Adding a Node to the End

function push(value) {
  const newNode = new Node(value);
  if (this.length === 0) {
    this.head = newNode;
    this.tail = this.head;
  } else {
    this.tail.next = newNode;
    this.tail = newNode;
  }
  this.length++;
  return this;
}

Explanation: The push method creates a new node with the given value. If the list is empty, we set both the head and tail to the new node. Otherwise, we append the new node to the end of the list by updating the next property of the current tail and then setting the new node as the tail. The length is incremented, and the updated list is returned.

Removing a Node from the End

function pop() {
  if (!this.head) return undefined;
  let current = this.head;
  let newTail = current;
  while (current.next) {
    newTail = current;
    current = current.next;
  }
  this.tail = newTail;
  this.tail.next = null;
  this.length--;
  if (this.length === 0) {
    this.head = null;
    this.tail = null;
  }
  return current;
}

Explanation: The pop method first checks if the list is empty and returns undefined if it is. Otherwise, it traverses the list to find the second-to-last node which we set as the tail and updates its next property to null, effectively unlinking the previous tail, allowing it to be garbage collected. The length is decremented, and in case the list became empty, the head and tail are set to null. The removed node is returned.

Removing a Node from the Beginning:

As for array, the shift method is used to remove a node from the beginning of the list. Unlike with arrays this process doesn't involves reassign every node's index so here it's pretty much where linked list excels:

function shift() {
  if (!this.head) return undefined;
  let current_head = this.head;
  this.head = current_head.next;
  this.length--;
  if (this.length === 0) {
    this.tail = null;
  }
  return current_head;
}

See how few operations there are?

Explanation: We first check if the list is empty and returns undefined if it is. Otherwise, we store the head before overriding it with its next node then we decrement the length and finally we return the node we removed. Also don't forget to clean up the tail if there is no more items as we only took care of the head by setting it to current_head.next which is null when there is only one element.
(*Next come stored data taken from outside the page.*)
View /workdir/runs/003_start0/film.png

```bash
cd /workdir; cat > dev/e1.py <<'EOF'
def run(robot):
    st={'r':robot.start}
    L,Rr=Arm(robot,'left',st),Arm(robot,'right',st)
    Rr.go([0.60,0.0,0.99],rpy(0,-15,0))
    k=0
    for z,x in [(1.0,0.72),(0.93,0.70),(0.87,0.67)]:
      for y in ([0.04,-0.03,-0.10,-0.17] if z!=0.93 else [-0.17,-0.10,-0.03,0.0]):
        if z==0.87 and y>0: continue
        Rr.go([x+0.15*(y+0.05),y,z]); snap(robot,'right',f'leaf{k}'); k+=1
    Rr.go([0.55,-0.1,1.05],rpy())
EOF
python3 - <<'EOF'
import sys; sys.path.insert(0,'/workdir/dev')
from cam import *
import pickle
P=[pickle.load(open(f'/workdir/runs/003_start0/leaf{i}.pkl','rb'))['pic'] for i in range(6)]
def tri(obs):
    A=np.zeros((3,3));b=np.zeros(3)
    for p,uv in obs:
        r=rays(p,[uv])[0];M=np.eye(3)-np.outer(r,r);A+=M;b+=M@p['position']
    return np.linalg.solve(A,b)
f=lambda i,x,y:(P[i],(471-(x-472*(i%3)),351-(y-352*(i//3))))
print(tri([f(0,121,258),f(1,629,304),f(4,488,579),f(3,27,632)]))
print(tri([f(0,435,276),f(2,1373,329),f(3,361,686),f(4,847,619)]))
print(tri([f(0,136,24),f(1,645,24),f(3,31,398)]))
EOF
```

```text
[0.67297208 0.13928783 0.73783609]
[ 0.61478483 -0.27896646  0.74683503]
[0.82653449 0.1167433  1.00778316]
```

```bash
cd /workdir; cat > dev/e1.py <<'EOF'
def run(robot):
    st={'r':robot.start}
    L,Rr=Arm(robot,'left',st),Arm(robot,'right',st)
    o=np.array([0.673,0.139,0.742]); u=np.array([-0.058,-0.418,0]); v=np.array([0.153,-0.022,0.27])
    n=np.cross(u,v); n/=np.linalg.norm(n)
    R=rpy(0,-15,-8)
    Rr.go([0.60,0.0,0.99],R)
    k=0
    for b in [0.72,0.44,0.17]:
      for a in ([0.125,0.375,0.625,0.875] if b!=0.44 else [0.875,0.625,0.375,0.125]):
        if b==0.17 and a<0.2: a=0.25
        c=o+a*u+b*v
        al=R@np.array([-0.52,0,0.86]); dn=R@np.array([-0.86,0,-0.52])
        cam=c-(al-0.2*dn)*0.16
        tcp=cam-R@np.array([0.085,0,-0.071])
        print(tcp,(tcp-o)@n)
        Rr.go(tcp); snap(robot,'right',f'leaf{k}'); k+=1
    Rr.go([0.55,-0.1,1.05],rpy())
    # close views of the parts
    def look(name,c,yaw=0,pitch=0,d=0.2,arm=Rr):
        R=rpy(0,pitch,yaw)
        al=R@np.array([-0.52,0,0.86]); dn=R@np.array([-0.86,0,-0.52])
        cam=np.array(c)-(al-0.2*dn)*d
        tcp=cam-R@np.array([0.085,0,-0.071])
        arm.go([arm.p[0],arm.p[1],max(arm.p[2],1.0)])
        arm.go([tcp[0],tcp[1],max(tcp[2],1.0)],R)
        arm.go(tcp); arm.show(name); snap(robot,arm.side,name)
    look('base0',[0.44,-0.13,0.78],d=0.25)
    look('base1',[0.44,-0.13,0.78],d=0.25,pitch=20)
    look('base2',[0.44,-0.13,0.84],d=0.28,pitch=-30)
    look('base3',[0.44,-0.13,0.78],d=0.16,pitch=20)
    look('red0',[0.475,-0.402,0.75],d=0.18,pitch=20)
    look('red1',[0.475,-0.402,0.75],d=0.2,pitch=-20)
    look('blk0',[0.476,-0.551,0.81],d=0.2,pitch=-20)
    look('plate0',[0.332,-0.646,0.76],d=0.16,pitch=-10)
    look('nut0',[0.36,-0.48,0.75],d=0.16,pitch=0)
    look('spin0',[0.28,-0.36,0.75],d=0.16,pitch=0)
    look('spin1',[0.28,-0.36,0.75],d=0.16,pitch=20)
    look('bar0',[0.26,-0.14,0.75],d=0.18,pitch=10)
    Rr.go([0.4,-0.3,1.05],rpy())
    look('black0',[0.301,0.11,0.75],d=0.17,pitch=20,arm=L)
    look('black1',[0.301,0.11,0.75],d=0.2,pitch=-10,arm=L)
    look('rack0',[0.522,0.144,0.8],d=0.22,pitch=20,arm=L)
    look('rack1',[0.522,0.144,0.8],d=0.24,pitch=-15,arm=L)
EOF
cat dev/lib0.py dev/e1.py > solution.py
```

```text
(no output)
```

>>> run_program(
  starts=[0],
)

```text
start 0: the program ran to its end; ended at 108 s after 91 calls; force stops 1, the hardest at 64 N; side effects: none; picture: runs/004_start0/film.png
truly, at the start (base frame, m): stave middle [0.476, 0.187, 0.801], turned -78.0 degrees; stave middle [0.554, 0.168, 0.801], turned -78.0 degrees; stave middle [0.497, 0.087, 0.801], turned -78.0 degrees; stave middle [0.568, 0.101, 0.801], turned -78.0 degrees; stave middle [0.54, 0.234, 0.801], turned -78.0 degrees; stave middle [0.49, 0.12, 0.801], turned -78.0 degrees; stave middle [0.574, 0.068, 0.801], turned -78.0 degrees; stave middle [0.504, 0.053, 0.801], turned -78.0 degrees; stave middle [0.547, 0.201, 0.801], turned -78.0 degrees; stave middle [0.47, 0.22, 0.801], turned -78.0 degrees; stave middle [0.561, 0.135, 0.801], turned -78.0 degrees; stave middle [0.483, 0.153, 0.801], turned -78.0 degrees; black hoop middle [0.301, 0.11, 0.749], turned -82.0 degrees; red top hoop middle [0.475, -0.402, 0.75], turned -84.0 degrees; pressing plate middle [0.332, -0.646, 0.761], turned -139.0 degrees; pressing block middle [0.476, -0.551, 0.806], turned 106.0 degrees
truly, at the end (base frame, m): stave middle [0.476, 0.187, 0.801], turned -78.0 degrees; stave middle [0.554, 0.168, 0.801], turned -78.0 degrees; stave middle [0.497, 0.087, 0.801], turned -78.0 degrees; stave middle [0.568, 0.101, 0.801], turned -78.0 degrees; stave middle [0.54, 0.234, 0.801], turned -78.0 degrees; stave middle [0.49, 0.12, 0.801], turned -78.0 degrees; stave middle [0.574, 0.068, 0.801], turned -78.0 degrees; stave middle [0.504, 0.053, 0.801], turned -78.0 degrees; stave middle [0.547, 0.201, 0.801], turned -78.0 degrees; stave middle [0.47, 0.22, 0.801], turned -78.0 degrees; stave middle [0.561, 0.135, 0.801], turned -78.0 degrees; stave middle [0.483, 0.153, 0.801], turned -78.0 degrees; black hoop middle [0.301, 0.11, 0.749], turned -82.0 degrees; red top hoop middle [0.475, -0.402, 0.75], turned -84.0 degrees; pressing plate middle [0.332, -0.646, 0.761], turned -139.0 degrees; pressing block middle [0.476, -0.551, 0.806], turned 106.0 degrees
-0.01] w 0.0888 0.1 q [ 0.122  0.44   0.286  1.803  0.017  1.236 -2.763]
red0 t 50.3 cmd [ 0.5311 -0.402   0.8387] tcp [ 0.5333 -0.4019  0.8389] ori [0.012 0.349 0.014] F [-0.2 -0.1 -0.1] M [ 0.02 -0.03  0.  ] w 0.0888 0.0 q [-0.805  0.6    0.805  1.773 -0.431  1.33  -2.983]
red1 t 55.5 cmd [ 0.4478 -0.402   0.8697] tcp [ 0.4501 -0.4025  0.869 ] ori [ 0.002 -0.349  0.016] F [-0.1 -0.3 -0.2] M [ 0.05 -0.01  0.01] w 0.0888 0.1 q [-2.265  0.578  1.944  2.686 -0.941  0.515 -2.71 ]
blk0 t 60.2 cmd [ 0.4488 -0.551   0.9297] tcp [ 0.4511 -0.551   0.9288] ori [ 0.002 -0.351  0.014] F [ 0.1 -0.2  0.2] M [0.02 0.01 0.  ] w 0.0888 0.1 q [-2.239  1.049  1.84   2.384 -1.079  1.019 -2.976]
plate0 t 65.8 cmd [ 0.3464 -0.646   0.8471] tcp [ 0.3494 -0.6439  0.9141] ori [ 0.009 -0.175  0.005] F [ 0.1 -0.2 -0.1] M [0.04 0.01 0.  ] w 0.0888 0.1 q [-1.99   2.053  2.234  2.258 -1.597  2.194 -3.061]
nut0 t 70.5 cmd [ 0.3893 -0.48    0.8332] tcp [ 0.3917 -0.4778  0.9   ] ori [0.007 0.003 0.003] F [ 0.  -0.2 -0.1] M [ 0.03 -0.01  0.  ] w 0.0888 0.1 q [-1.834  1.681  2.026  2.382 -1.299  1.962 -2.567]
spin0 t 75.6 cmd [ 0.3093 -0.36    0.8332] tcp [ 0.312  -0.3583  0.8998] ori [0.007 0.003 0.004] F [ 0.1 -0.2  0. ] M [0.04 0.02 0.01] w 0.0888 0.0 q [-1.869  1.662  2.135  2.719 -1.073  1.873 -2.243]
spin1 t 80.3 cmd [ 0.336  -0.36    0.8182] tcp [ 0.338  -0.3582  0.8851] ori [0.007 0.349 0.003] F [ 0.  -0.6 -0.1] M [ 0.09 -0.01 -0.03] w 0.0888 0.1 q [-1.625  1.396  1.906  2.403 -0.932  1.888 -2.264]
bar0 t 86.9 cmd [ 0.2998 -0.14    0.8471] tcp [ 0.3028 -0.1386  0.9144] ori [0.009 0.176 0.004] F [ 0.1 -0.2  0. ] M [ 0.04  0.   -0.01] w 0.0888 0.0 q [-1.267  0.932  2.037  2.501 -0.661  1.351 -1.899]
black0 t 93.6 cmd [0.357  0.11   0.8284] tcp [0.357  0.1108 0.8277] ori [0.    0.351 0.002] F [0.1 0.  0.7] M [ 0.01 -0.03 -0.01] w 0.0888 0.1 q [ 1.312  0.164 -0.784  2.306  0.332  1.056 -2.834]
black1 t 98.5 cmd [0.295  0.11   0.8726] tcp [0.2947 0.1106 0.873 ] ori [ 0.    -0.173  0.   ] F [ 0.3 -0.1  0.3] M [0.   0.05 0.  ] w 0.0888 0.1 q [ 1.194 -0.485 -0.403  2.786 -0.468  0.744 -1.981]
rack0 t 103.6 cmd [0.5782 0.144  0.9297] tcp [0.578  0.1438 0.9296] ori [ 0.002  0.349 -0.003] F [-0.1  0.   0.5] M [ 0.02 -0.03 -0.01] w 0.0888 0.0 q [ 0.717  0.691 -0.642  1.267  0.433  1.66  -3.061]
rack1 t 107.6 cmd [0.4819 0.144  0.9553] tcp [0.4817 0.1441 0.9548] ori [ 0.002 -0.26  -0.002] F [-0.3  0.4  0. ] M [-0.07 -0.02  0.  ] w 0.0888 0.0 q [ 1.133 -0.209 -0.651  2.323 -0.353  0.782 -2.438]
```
Adding a Node to the Beginning

Next stop unshift, the opposite of shift, adding a new node to the beginning of the list, again this is where linked list excel, let's see how:

function unshift(value) {
  let new_node = new Node(value);
  if (!this.head) {
    this.head = new_node;
    this.tail = this.head;
  } else {
    new_node.next = this.head;
    this.head = new_node;
  }

  this.length++;
  return this;
}

Explanation: Quite simple again, we create a new node with the given value. If the list is empty, we set both the head and tail to the new node. Otherwise, we set the next property of the new node to the current head and update the head to be the new node. The length is incremented, and the updated list is returned.

Getting a Node by Index:

How about the get method? With arrays we can easily get an item by its index arrindex but with a linked list it's a little harder as nodes are not referenced by index, they're like free agents linked to each other.

function get(index) {
  if (index < 0 || index >= this.length) {
    return undefined;
  }
  let item = this.head;
  for (let i = 0; i < index; i++) {
    item = item.next;
  }
  return item;
}

Explanation: Because nodes are not indexed we need to traverse the whole list to find our node and to prevent our traversal to run out of the list we need a guard clause, returning undefined if the index parameter is out of bounds. Otherwise we will define a variable item starting from the head (which will be returned if the index parameter is 0) then we will loop through the list going from item.next to item.next until the index parameter is superior to the current iterator i meaning our item variable is currently storing the desired item.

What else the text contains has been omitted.